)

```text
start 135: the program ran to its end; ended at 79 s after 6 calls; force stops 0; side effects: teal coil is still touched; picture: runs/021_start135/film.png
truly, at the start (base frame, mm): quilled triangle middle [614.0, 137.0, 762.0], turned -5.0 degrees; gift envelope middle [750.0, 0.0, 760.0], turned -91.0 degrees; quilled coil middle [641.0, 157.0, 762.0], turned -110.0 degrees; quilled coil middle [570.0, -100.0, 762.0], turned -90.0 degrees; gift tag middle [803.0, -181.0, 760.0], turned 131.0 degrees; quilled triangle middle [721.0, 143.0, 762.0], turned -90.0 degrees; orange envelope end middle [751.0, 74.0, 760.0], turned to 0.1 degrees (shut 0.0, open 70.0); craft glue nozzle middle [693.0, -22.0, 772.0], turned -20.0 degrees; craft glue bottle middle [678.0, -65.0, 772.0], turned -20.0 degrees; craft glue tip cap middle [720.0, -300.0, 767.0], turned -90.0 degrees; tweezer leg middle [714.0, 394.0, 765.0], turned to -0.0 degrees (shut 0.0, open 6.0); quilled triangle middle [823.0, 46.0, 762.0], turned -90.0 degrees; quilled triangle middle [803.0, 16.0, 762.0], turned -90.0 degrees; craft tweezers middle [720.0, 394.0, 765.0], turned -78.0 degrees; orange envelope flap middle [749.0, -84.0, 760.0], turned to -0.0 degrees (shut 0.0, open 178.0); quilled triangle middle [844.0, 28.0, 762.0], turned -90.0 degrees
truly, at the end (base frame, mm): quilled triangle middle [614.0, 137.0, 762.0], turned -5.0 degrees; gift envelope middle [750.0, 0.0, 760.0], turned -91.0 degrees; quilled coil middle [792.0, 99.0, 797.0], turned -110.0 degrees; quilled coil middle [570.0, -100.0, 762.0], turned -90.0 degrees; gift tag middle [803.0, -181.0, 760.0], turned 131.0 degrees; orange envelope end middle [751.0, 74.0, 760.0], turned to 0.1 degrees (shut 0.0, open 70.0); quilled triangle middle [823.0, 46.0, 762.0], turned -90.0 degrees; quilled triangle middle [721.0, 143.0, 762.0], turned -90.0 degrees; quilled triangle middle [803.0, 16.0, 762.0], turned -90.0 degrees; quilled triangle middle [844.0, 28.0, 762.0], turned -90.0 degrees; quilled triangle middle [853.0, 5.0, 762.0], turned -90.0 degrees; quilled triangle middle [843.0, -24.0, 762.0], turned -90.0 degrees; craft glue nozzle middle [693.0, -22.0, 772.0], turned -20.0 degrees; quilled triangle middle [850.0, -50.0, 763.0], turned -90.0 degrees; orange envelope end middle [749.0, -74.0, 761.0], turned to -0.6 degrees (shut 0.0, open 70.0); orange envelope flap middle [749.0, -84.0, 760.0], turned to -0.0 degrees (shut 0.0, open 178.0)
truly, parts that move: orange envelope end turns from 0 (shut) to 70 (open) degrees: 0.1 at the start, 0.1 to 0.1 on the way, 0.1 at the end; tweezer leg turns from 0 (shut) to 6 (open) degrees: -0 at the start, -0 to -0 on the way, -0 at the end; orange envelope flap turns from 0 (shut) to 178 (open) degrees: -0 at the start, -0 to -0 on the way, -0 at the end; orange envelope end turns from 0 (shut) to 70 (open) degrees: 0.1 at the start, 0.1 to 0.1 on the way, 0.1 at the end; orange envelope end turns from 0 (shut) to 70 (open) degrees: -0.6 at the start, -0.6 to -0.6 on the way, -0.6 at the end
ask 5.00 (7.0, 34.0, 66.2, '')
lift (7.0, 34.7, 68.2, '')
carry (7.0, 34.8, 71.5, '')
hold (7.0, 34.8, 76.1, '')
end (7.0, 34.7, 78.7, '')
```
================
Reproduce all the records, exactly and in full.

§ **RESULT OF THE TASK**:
)

```text
start 135: the program ran to its end; ended at 79 s after 6 calls; force stops 0; side effects: teal coil is still touched; picture: runs/021_start135/film.png
truly, at the start (base frame, mm): quilled triangle middle [614.0, 137.0, 762.0], turned -5.0 degrees; gift envelope middle [750.0, 0.0, 760.0], turned -91.0 degrees; quilled coil middle [641.0, 157.0, 762.0], turned -110.0 degrees; quilled coil middle [570.0, -100.0, 762.0], turned -90.0 degrees; gift tag middle [803.0, -181.0, 760.0], turned 131.0 degrees; quilled triangle middle [721.0, 143.0, 762.0], turned -90.0 degrees; orange envelope end middle [751.0, 74.0, 760.0], turned to 0.1 degrees (shut 0.0, open 70.0); craft glue nozzle middle [693.0, -22.0, 772.0], turned -20.0 degrees; craft glue bottle middle [678.0, -65.0, 772.0], turned -20.0 degrees; craft glue tip cap middle [720.0, -300.0, 767.0], turned -90.0 degrees; tweezer leg middle [714.0, 394.0, 765.0], turned to -0.0 degrees (shut 0.0, open 6.0); quilled triangle middle [823.0, 46.0, 762.0], turned -90.0 degrees; quilled triangle middle [803.0, 16.0, 762.0], turned -90.0 degrees; craft tweezers middle [720.0, 394.0, 765.0], turned -78.0 degrees; orange envelope flap middle [749.0, -84.0, 760.0], turned to -0.0 degrees (shut 0.0, open 178.0); quilled triangle middle [844.0, 28.0, 762.0], turned -90.0 degrees
truly, at the end (base frame, mm): quilled triangle middle [614.0, 137.0, 762.0], turned -5.0 degrees; gift envelope middle [750.0, 0.0, 760.0], turned -91.0 degrees; quilled coil middle [792.0, 99.0, 797.0], turned -110.0 degrees; quilled coil middle [570.0, -100.0, 762.0], turned -90.0 degrees; gift tag middle [803.0, -181.0, 760.0], turned 131.0 degrees; orange envelope end middle [751.0, 74.0, 760.0], turned to 0.1 degrees (shut 0.0, open 70.0); quilled triangle middle [823.0, 46.0, 762.0], turned -90.0 degrees; quilled triangle middle [721.0, 143.0, 762.0], turned -90.0 degrees; quilled triangle middle [803.0, 16.0, 762.0], turned -90.0 degrees; quilled triangle middle [844.0, 28.0, 762.0], turned -90.0 degrees; quilled triangle middle [853.0, 5.0, 762.0], turned -90.0 degrees; quilled triangle middle [843.0, -24.0, 762.0], turned -90.0 degrees; craft glue nozzle middle [693.0, -22.0, 772.0], turned -20.0 degrees; quilled triangle middle [850.0, -50.0, 763.0], turned -90.0 degrees; orange envelope end middle [749.0, -74.0, 761.0], turned to -0.6 degrees (shut 0.0, open 70.0); orange envelope flap middle [749.0, -84.0, 760.0], turned to -0.0 degrees (shut 0.0, open 178.0)
truly, parts that move: orange envelope end turns from 0 (shut) to 70 (open) degrees: 0.1 at the start, 0.1 to 0.1 on the way, 0.1 at the end; tweezer leg turns from 0 (shut) to 6 (open) degrees: -0 at the start, -0 to -0 on the way, -0 at the end; orange envelope flap turns from 0 (shut) to 178 (open) degrees: -0 at the start, -0 to -0 on the way, -0 at the end; orange envelope end turns from 0 (shut) to 70 (open) degrees: 0.1 at the start, 0.1 to 0.1 on the way, 0.1 at the end; orange envelope end turns from 0 (shut) to 70 (open) degrees: -0.6 at the start, -0.6 to -0.6 on the way, -0.6 at the end
ask 5.00 (7.0, 34.0, 66.2, '')
lift (7.0, 34.7, 68.2, '')
carry (7.0, 34.8, 71.5, '')
hold (7.0, 34.8, 76.1, '')
end (7.0, 34.7, 78.7, '')
```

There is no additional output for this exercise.